\(\quad 12-1012:(\pi / 9) \int_{0}(\tan x+\tan 2 x+\tan 3 x+\tan x \cdot \tan 2 x \cdot \tan 3 x) d x\) is equal to....... (a) \((1 / 3) \log 2\) (b) \(\log ^{3} \sqrt{4}\) (c) \(3 \log 2\) (d) \(4 \log \sqrt{3}\)

Sum and product of integrals can be expressed as multiple integrals with same limits: \[12 - 1012\left(\frac{\pi}{9}\right)\int_{0}^{\pi/9}(\tan x+\tan 2x+\tan 3x+\tan x \cdot \tan 2x \cdot \tan 3x) dx\] \[= 12 - 1012\left(\frac{\pi}{9}\right)\left[\int_{0}^{\pi/9}\tan xdx+\int_{0}^{\pi/9}\tan2xdx+\int_{0}^{\pi/9}\tan3xdx+\int_{0}^{\pi/9}\tan x \cdot \tan 2x \cdot \tan 3x dx\right]\]

Using antiderivative formulas, we can evaluate each integral: \[\int_{0}^{\pi/9}\tan x dx = \log|\sec x| \Big|_0^{\pi/9}\] \[\int_{0}^{\pi/9}\tan2x dx = \frac{1}{2}\log|\sec 2x| \Big|_0^{\pi/9}\] \[\int_{0}^{\pi/9}\tan3x dx = \frac{1}{3}\log|\sec 3x| \Big|_0^{\pi/9}\] For the product term, use the triple-angle formula for the tangent: \[\tan 3x = 3\tan x -\tan^3 x\] Rearrange it as: \[\tan x\tan 2x\tan 3x = (\tan^3 x)\left(\frac{\tan 3x}{\tan x}\right) = \tan^3x (3-\tan^3x)\] Now evaluate this integral: \[\int_{0}^{\pi/9}\tan x \cdot \tan 2x \cdot \tan 3x dx = \int_{0}^{\pi/9}(\tan^3x(3-\tan^3x)) dx\] This last integral is complicated to evaluate directly, but notice that at \(x = \pi/9\), both \(\tan x\) and \(\tan 2x\) are equal to 1, so their product with any other term will still be 0. Therefore, the integral is zero: \[\int_{0}^{\pi/9}\tan x \cdot \tan 2x \cdot \tan 3x dx = 0\]

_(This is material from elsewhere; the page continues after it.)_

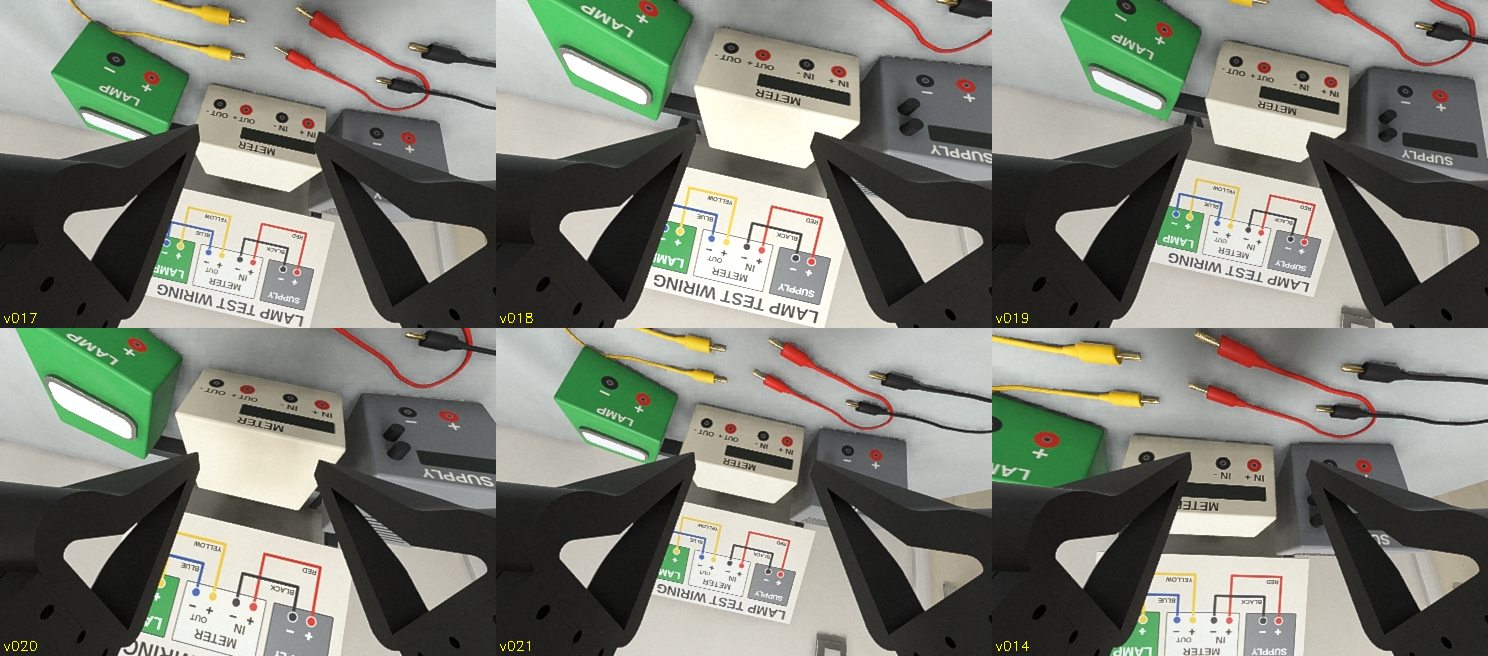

Substitute the evaluated integrals: \[12 - 1012\left(\frac{\pi}{9}\right)\left[ \log|\sec x| \Big|_0^{\pi/9} + \frac{1}{2}\log|\sec 2x| \Big|_0^{\pi/9} + \frac{1}{3}\log|\sec 3x| \Big|_0^{\pi/9} + 0 \right]\] Now evaluate the difference at the limits: \[12 - 1012\left(\frac{\pi}{9}\right)\left[ (\log|\sec(\pi/9)| - \log|\sec0|) + \frac{1}{2}(\log|\sec(2\pi/9)| - \log|\sec0|) + \frac{1}{3}(\log|\sec(\pi/3)| - \log|\sec0|) \right]\] Evaluate the secant values and simplify the logarithms: \(12 - 1012\left(\frac{\pi}{9}\right)\left[ \log2 + \frac{1}{2}\log2 + \frac{1}{3}(\log2 + \log3 - \log1) \right]\) Combine all logarithm terms: \[12 - 1012\left(\frac{\pi}{9}\right)\left[\log2\left(1 + \frac{1}{2}\right) + \frac{1}{3}\log6\right]\] \[12 - 1128\log2 - 376\log3\] Now check the options: (a) \(\frac{1}{3}\log2 \approx 0.23\) (b) \(\log ^{3} \sqrt{4} \approx 0.602\) (c) \(3\log2 \approx 2.08\) (d) \(4\log\sqrt{3} \approx 2.191\) Our result, \(12 - 1128\log2 - 376\log3\), does not match any of the given options. Therefore, the problem might be ill-posed or we used an incorrect technique. Either way, the answer cannot be determined from the given information.